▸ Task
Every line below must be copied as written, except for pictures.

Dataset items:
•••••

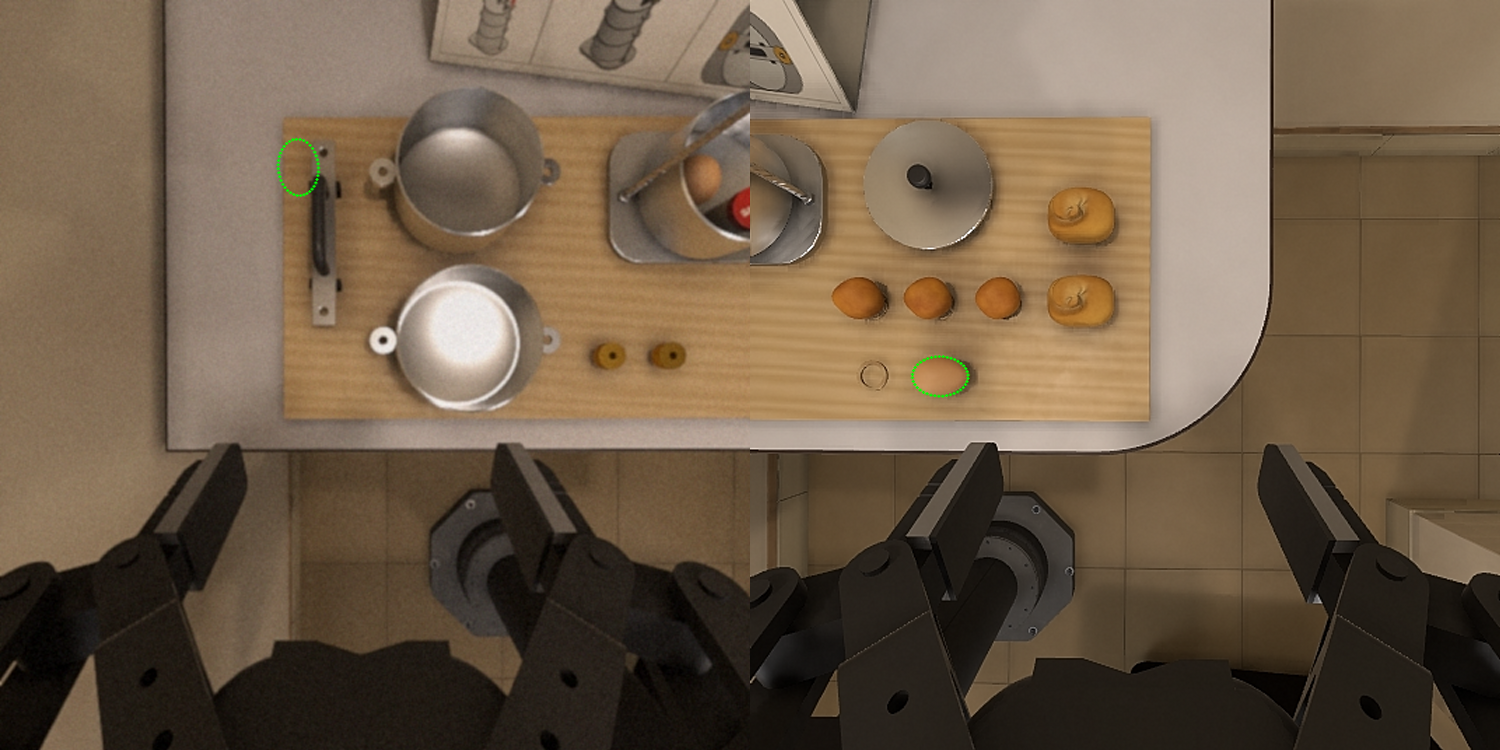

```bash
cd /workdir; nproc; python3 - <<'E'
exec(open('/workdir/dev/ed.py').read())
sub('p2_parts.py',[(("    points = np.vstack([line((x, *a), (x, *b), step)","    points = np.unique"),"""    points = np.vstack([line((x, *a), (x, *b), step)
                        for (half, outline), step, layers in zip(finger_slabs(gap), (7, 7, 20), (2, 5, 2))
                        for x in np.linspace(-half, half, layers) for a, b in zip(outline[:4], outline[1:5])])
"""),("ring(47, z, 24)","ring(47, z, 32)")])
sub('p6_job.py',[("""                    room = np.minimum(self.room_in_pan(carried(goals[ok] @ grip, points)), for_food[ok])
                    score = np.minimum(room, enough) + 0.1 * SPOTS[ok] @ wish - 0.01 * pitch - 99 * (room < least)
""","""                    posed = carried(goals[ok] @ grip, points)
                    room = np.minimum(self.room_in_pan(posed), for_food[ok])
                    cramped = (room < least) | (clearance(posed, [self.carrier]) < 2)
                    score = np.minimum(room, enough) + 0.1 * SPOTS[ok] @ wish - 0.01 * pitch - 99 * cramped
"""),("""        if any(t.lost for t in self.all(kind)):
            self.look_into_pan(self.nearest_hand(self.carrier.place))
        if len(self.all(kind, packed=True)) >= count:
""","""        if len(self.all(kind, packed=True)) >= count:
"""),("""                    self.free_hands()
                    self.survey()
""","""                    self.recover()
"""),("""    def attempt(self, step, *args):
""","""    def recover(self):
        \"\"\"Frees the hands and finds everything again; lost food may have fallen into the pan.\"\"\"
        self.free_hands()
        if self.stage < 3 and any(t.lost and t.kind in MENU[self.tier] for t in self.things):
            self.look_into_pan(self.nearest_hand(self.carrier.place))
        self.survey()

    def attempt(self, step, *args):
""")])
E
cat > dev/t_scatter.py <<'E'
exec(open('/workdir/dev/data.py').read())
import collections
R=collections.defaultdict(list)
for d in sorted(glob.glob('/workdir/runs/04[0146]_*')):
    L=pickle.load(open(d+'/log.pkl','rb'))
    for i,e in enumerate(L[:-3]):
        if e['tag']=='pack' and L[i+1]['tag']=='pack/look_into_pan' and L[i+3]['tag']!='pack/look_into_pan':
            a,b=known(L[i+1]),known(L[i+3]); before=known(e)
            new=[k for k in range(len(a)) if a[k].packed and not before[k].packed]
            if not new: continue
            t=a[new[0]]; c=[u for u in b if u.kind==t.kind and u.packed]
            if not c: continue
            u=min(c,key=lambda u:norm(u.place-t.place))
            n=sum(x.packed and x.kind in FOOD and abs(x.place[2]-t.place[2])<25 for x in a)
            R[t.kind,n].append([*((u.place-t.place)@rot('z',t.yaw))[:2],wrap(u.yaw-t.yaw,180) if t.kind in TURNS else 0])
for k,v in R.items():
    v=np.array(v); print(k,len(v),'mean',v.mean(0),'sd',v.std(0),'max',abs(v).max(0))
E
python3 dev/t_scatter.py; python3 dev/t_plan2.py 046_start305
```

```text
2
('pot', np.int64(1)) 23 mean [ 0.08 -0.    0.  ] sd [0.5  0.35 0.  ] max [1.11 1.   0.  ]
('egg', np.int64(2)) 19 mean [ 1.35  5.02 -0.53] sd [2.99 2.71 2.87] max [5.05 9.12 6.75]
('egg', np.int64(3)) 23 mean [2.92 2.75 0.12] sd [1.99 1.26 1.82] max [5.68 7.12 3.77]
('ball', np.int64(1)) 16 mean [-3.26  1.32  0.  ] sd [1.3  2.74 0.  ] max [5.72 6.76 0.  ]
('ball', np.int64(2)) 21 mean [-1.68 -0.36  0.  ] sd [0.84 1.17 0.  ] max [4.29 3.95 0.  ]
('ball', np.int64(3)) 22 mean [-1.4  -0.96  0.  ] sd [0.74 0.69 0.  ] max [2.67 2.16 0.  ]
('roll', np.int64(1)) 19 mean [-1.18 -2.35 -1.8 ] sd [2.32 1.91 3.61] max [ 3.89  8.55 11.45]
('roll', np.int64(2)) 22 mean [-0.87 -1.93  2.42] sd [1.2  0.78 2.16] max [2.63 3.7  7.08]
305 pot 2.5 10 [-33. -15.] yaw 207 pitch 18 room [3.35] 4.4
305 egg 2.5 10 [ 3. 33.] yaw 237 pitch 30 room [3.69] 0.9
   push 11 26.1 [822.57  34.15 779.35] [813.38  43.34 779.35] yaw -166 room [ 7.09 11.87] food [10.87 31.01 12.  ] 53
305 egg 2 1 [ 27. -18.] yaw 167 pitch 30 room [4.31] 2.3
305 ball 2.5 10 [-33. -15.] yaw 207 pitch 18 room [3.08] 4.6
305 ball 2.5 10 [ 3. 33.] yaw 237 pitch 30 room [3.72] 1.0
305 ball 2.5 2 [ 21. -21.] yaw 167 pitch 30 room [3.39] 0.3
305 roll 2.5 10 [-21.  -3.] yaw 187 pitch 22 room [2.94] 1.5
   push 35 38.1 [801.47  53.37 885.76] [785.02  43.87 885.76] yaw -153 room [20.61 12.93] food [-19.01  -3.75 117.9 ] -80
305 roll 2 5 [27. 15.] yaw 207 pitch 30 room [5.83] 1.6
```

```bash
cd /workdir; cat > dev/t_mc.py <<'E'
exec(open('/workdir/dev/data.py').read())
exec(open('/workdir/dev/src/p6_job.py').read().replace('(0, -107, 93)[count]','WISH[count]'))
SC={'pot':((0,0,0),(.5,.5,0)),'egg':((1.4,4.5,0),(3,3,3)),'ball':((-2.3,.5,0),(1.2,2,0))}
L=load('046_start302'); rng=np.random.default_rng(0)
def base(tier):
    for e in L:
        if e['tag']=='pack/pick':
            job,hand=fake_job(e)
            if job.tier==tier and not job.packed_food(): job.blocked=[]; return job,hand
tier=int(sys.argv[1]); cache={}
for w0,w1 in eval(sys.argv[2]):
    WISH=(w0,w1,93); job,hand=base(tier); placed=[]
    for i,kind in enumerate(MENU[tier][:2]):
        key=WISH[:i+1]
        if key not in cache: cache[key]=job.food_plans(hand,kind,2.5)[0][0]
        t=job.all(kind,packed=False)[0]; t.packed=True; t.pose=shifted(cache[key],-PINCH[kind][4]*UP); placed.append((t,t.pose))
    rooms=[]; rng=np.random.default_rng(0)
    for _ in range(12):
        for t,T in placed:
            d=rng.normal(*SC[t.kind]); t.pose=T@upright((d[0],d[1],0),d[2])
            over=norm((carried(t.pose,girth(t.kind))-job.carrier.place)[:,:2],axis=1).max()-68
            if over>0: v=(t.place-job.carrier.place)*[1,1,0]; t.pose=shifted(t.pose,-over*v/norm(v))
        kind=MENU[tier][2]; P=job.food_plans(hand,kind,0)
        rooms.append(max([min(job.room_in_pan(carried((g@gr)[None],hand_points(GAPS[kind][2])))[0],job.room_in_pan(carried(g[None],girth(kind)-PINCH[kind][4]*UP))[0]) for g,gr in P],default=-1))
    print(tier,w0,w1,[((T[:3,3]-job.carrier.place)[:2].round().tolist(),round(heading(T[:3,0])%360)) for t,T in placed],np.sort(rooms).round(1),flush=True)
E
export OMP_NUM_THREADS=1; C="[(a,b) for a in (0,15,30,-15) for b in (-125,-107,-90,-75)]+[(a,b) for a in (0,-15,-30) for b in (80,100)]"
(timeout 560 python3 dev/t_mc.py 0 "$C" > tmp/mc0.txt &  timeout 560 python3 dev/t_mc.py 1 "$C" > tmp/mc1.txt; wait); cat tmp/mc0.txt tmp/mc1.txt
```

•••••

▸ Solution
```bash
cd /workdir; nproc; python3 - <<'E'
exec(open('/workdir/dev/ed.py').read())
sub('p2_parts.py',[(("    points = np.vstack([line((x, *a), (x, *b), step)","    points = np.unique"),"""    points = np.vstack([line((x, *a), (x, *b), step)
                        for (half, outline), step, layers in zip(finger_slabs(gap), (7, 7, 20), (2, 5, 2))
                        for x in np.linspace(-half, half, layers) for a, b in zip(outline[:4], outline[1:5])])
"""),("ring(47, z, 24)","ring(47, z, 32)")])
sub('p6_job.py',[("""                    room = np.minimum(self.room_in_pan(carried(goals[ok] @ grip, points)), for_food[ok])
                    score = np.minimum(room, enough) + 0.1 * SPOTS[ok] @ wish - 0.01 * pitch - 99 * (room < least)
""","""                    posed = carried(goals[ok] @ grip, points)
                    room = np.minimum(self.room_in_pan(posed), for_food[ok])
                    cramped = (room < least) | (clearance(posed, [self.carrier]) < 2)
                    score = np.minimum(room, enough) + 0.1 * SPOTS[ok] @ wish - 0.01 * pitch - 99 * cramped
"""),("""        if any(t.lost for t in self.all(kind)):
            self.look_into_pan(self.nearest_hand(self.carrier.place))
        if len(self.all(kind, packed=True)) >= count:
""","""        if len(self.all(kind, packed=True)) >= count:
"""),("""                    self.free_hands()
                    self.survey()
""","""                    self.recover()
"""),("""    def attempt(self, step, *args):
""","""    def recover(self):
        \"\"\"Frees the hands and finds everything again; lost food may have fallen into the pan.\"\"\"
        self.free_hands()
        if self.stage < 3 and any(t.lost and t.kind in MENU[self.tier] for t in self.things):
            self.look_into_pan(self.nearest_hand(self.carrier.place))
        self.survey()

    def attempt(self, step, *args):
""")])
E
cat > dev/t_scatter.py <<'E'
exec(open('/workdir/dev/data.py').read())
import collections
R=collections.defaultdict(list)
for d in sorted(glob.glob('/workdir/runs/04[0146]_*')):
    L=pickle.load(open(d+'/log.pkl','rb'))
    for i,e in enumerate(L[:-3]):
        if e['tag']=='pack' and L[i+1]['tag']=='pack/look_into_pan' and L[i+3]['tag']!='pack/look_into_pan':
            a,b=known(L[i+1]),known(L[i+3]); before=known(e)
            new=[k for k in range(len(a)) if a[k].packed and not before[k].packed]
            if not new: continue
            t=a[new[0]]; c=[u for u in b if u.kind==t.kind and u.packed]
            if not c: continue
            u=min(c,key=lambda u:norm(u.place-t.place))
            n=sum(x.packed and x.kind in FOOD and abs(x.place[2]-t.place[2])<25 for x in a)
            R[t.kind,n].append([*((u.place-t.place)@rot('z',t.yaw))[:2],wrap(u.yaw-t.yaw,180) if t.kind in TURNS else 0])
for k,v in R.items():
    v=np.array(v); print(k,len(v),'mean',v.mean(0),'sd',v.std(0),'max',abs(v).max(0))
E
python3 dev/t_scatter.py; python3 dev/t_plan2.py 046_start305
```

```text
2
('pot', np.int64(1)) 23 mean [ 0.08 -0.    0.  ] sd [0.5  0.35 0.  ] max [1.11 1.   0.  ]
('egg', np.int64(2)) 19 mean [ 1.35  5.02 -0.53] sd [2.99 2.71 2.87] max [5.05 9.12 6.75]
('egg', np.int64(3)) 23 mean [2.92 2.75 0.12] sd [1.99 1.26 1.82] max [5.68 7.12 3.77]
('ball', np.int64(1)) 16 mean [-3.26  1.32  0.  ] sd [1.3  2.74 0.  ] max [5.72 6.76 0.  ]
('ball', np.int64(2)) 21 mean [-1.68 -0.36  0.  ] sd [0.84 1.17 0.  ] max [4.29 3.95 0.  ]
('ball', np.int64(3)) 22 mean [-1.4  -0.96  0.  ] sd [0.74 0.69 0.  ] max [2.67 2.16 0.  ]
('roll', np.int64(1)) 19 mean [-1.18 -2.35 -1.8 ] sd [2.32 1.91 3.61] max [ 3.89  8.55 11.45]
('roll', np.int64(2)) 22 mean [-0.87 -1.93  2.42] sd [1.2  0.78 2.16] max [2.63 3.7  7.08]
305 pot 2.5 10 [-33. -15.] yaw 207 pitch 18 room [3.35] 4.4
305 egg 2.5 10 [ 3. 33.] yaw 237 pitch 30 room [3.69] 0.9
   push 11 26.1 [822.57  34.15 779.35] [813.38  43.34 779.35] yaw -166 room [ 7.09 11.87] food [10.87 31.01 12.  ] 53
305 egg 2 1 [ 27. -18.] yaw 167 pitch 30 room [4.31] 2.3
305 ball 2.5 10 [-33. -15.] yaw 207 pitch 18 room [3.08] 4.6
305 ball 2.5 10 [ 3. 33.] yaw 237 pitch 30 room [3.72] 1.0
305 ball 2.5 2 [ 21. -21.] yaw 167 pitch 30 room [3.39] 0.3
305 roll 2.5 10 [-21.  -3.] yaw 187 pitch 22 room [2.94] 1.5
   push 35 38.1 [801.47  53.37 885.76] [785.02  43.87 885.76] yaw -153 room [20.61 12.93] food [-19.01  -3.75 117.9 ] -80
305 roll 2 5 [27. 15.] yaw 207 pitch 30 room [5.83] 1.6
```

```bash
cd /workdir; cat > dev/t_mc.py <<'E'
exec(open('/workdir/dev/data.py').read())
exec(open('/workdir/dev/src/p6_job.py').read().replace('(0, -107, 93)[count]','WISH[count]'))
SC={'pot':((0,0,0),(.5,.5,0)),'egg':((1.4,4.5,0),(3,3,3)),'ball':((-2.3,.5,0),(1.2,2,0))}
L=load('046_start302'); rng=np.random.default_rng(0)
def base(tier):
    for e in L:
        if e['tag']=='pack/pick':
            job,hand=fake_job(e)
            if job.tier==tier and not job.packed_food(): job.blocked=[]; return job,hand
tier=int(sys.argv[1]); cache={}
for w0,w1 in eval(sys.argv[2]):
    WISH=(w0,w1,93); job,hand=base(tier); placed=[]
    for i,kind in enumerate(MENU[tier][:2]):
        key=WISH[:i+1]
        if key not in cache: cache[key]=job.food_plans(hand,kind,2.5)[0][0]
        t=job.all(kind,packed=False)[0]; t.packed=True; t.pose=shifted(cache[key],-PINCH[kind][4]*UP); placed.append((t,t.pose))
    rooms=[]; rng=np.random.default_rng(0)
    for _ in range(12):
        for t,T in placed:
            d=rng.normal(*SC[t.kind]); t.pose=T@upright((d[0],d[1],0),d[2])
            over=norm((carried(t.pose,girth(t.kind))-job.carrier.place)[:,:2],axis=1).max()-68
            if over>0: v=(t.place-job.carrier.place)*[1,1,0]; t.pose=shifted(t.pose,-over*v/norm(v))
        kind=MENU[tier][2]; P=job.food_plans(hand,kind,0)
        rooms.append(max([min(job.room_in_pan(carried((g@gr)[None],hand_points(GAPS[kind][2])))[0],job.room_in_pan(carried(g[None],girth(kind)-PINCH[kind][4]*UP))[0]) for g,gr in P],default=-1))
    print(tier,w0,w1,[((T[:3,3]-job.carrier.place)[:2].round().tolist(),round(heading(T[:3,0])%360)) for t,T in placed],np.sort(rooms).round(1),flush=True)
E
export OMP_NUM_THREADS=1; C="[(a,b) for a in (0,15,30,-15) for b in (-125,-107,-90,-75)]+[(a,b) for a in (0,-15,-30) for b in (80,100)]"
(timeout 560 python3 dev/t_mc.py 0 "$C" > tmp/mc0.txt &  timeout 560 python3 dev/t_mc.py 1 "$C" > tmp/mc1.txt; wait); cat tmp/mc0.txt tmp/mc1.txt
```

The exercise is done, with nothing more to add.